As his car drew level with the bus stop outside 93 Castlenau, he heard a woman's voice whisper a single word in his ear: "Help."

He wasn't a man prone to hearing voices, so he paid attention to the command in his head, pulled into the drive and opened the door to Miranda's flat. Miranda's friend was upstairs on the landing. She was dressed in bell-bottomed jeans and a pink mohair sweater. She was stretched out on her side, feet touching the bottom of the steep set of stairs which curved up to the next floor. She was motionless.
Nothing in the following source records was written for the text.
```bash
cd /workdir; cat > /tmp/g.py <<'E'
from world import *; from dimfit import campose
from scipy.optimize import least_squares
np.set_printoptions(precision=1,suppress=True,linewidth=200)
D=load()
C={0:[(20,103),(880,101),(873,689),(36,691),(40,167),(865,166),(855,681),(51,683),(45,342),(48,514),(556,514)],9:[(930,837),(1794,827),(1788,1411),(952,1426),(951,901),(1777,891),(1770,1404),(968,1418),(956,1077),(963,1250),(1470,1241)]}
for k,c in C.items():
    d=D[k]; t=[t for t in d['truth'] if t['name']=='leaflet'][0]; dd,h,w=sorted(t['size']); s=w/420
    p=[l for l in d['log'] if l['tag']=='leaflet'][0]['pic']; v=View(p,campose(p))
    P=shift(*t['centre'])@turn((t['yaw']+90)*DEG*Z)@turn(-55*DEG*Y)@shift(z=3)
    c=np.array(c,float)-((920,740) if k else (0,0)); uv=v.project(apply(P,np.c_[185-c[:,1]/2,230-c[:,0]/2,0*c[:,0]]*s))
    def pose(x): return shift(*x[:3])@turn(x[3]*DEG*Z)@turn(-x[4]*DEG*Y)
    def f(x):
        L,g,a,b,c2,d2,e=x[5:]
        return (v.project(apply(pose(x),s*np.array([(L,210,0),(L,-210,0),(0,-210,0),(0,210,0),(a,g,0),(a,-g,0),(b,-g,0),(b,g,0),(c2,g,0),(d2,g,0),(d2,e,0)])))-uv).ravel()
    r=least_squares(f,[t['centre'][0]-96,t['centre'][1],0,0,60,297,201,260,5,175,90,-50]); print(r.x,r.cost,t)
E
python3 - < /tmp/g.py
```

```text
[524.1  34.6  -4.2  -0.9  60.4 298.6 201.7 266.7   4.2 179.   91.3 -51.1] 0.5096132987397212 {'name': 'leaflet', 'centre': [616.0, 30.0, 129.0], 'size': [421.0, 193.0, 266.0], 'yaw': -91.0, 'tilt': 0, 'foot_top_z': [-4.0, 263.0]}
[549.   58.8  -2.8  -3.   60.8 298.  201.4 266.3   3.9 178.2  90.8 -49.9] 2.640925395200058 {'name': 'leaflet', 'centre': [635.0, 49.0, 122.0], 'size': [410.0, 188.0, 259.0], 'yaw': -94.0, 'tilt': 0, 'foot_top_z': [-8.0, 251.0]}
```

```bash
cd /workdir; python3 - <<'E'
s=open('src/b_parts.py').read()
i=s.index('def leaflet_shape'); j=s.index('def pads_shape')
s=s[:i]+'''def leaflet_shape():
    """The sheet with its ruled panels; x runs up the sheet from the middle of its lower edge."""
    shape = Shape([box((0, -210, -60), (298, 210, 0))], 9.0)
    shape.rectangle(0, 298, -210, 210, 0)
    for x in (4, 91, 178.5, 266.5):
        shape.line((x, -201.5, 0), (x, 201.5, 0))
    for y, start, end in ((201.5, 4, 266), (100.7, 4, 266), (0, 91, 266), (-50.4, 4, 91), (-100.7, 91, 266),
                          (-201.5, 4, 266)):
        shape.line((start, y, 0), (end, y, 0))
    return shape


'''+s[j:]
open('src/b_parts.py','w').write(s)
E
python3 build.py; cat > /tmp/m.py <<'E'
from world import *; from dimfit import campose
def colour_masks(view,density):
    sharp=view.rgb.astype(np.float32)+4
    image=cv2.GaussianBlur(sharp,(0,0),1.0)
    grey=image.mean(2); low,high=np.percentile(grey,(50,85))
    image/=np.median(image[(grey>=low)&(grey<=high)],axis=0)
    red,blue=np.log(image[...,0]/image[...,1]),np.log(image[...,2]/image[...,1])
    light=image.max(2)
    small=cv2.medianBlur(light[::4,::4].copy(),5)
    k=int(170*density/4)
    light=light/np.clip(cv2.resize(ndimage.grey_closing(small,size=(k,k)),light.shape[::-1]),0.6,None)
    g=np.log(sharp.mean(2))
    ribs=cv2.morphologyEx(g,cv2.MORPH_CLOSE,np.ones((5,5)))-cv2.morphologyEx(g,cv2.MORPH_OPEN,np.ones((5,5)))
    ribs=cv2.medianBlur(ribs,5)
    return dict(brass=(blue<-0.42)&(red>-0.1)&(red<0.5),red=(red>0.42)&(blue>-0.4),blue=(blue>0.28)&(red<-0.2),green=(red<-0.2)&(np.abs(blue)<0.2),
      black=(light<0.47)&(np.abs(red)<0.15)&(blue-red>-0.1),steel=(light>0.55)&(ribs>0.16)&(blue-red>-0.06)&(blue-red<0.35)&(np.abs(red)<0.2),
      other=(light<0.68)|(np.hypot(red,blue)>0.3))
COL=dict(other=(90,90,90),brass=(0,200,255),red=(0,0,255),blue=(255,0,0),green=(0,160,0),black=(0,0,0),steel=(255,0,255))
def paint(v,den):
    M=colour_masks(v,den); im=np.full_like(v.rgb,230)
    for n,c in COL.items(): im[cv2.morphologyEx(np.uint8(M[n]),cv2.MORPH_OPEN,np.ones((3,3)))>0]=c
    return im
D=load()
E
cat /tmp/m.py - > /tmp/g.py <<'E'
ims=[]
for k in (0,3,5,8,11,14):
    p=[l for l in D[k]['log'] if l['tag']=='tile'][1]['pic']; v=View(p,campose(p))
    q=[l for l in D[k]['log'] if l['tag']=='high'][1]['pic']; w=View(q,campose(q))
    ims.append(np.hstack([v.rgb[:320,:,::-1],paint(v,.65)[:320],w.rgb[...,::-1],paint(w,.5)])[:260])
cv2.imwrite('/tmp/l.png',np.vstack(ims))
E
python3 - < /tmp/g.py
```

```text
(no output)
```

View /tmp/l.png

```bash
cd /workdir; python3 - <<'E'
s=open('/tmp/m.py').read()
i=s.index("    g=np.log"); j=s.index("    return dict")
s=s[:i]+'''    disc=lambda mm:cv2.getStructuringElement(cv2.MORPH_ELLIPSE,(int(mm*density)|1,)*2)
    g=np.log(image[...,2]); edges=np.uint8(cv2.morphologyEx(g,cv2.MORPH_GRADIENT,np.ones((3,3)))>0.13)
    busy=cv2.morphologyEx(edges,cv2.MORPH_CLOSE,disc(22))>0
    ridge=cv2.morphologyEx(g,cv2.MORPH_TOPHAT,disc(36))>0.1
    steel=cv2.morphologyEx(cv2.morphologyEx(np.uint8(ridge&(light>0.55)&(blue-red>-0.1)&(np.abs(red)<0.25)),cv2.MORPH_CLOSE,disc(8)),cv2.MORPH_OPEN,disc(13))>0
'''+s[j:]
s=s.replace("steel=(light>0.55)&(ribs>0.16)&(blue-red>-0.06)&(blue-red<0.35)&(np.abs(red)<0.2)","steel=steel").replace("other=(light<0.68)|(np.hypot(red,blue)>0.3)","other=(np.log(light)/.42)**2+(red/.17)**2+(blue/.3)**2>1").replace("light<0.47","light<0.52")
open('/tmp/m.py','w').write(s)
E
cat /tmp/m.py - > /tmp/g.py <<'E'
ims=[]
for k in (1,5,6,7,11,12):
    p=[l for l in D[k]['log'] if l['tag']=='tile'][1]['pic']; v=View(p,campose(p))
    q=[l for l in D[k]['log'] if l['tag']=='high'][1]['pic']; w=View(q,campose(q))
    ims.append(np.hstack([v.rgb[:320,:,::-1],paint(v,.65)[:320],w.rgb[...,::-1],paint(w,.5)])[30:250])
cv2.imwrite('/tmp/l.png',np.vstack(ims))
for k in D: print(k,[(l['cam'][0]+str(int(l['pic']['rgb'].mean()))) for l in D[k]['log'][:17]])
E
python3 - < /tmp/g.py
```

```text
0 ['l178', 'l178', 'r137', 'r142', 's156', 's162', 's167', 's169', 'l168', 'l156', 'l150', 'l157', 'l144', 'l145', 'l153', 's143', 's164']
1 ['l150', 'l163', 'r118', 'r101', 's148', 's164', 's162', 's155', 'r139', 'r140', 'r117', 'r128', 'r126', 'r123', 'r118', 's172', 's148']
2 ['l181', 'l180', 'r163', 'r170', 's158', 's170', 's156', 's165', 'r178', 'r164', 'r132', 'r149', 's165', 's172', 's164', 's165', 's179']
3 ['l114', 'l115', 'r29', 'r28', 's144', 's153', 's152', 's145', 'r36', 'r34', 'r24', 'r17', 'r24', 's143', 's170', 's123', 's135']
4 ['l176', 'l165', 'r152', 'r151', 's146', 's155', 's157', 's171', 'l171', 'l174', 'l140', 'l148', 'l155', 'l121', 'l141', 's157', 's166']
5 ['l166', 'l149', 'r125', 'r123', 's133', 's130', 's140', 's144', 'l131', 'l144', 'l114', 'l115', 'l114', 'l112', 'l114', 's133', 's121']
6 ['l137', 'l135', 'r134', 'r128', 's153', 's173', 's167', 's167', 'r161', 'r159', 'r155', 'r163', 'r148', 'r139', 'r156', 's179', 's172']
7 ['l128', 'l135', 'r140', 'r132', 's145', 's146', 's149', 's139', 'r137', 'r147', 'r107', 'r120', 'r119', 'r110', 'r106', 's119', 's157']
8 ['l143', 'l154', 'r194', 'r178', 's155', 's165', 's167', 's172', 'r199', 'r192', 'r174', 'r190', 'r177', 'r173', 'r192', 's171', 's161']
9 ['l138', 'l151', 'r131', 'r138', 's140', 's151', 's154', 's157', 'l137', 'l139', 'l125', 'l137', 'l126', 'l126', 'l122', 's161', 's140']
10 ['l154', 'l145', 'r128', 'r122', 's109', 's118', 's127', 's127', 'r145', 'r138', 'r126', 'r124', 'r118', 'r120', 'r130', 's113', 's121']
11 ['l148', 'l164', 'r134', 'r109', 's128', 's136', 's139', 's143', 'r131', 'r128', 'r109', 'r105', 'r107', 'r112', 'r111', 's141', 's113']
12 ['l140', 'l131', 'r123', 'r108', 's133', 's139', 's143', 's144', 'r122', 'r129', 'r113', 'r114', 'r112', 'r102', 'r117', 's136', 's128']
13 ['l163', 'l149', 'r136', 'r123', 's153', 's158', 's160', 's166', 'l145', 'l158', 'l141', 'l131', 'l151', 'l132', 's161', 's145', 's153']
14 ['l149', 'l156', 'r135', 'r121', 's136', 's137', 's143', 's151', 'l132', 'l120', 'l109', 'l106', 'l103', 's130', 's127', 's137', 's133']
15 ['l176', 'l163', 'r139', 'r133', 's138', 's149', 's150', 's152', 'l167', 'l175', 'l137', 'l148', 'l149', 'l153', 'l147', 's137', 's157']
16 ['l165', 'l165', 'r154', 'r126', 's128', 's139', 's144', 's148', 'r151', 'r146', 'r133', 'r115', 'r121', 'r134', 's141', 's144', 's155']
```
At around 3pm Miranda was telephoned at school and told that Sandy had been taken to Queen Mary's Hospital in Roehampton. She was in a coma; a brain hemorrhage had been diagnosed. She was put on a life support machine. The prognosis was not good.

On Wednesday 20th, Sandy was transferred to the Atkinson Morley hospital, specialists in brain injury, for an operation. It wasn't a success. Linda Thompson visited and was shocked to see Sandy wrapped in foil to prevent hypothermia.

In the early hours of Thursday morning in Los Angeles, California, Don Henley of the Eagles was returning from a recording session. Driving over the Hollywood Hills, he began tuning in his radio. Suddenly a clear, English voice that he knew came through the static. It was Sandy singing "Who Knows Where The Time Goes." Something about it spooked him and he pulled over to listen to it and marvel at the sound. The following night he heard that Sandy Denny had passed away just before 8.00 p.m. that evening.

The death certificate cited "mid-brain trauma." The verdict at the inquest was accidental death. There were no reports of significant levels of drugs or alcohol in her body. It was a tragically mundane end to a special life.

Sandy was buried in Putney Vale Cemetery. A lone piper played "Flowers Of The Forest" as she was lowered into the ground.